いい加減な恋のススメ
―――「お前みたいな直球なやつ苦手なんだよね……」
いつか彼に言われた言葉に魘(うな)されて目を覚ました私はその寝付きの悪さに再び瞼を閉じた。
初めて彼が困った顔を見せて私にそう告げた。どこかで勘弁してくれとも言っているようだった。

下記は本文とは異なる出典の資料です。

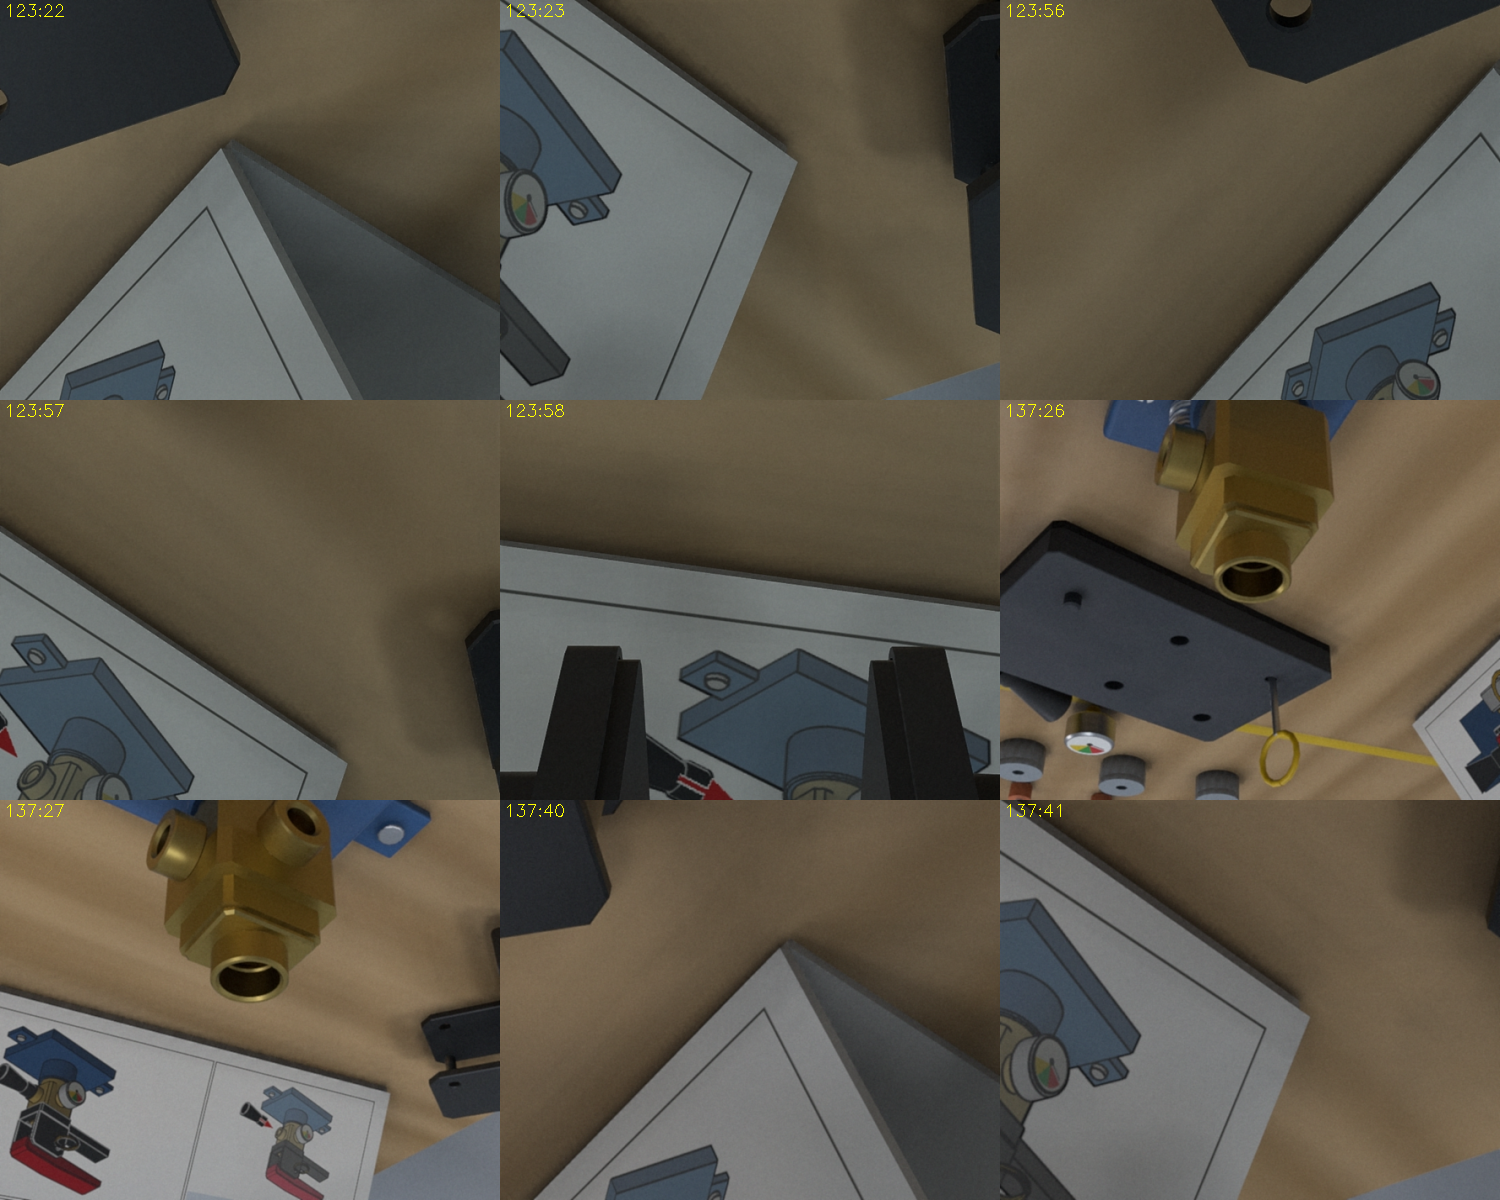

人の期待に応えられないというのは自分の程度をよく知るのに最適だ。
「(そうだよ、私はもう……)」
あの人のことなんて気にしなくてもいいんだ。だって私は私だし、それに高校を卒業した時点でもう彼との接点は何もなくなっているんだから。
いつまで彼に人生を狂わせているのか。そんな自分に苛つきを覚えるのなら……
全部なかったことに。
私はベッドから体を起こすと酷い頭痛に襲われた。何これ、頭をかち割るような痛みに私は必死に耐えた。そしてその痛みで思い出した。
そうだ、昨日は飲み会で、私は何故かお酒を……あ、小田切先生が頼んだサワーを何故か飲んじゃったんだ。それからの記憶が全くない。
それはとても恐ろしいことだが無事にベッドの上に寝ているということは家には帰ってこれているのだろう。
よかったー、と安堵の声を漏らし足を伸ばしたその時、私の足にコツンと何かが当たった。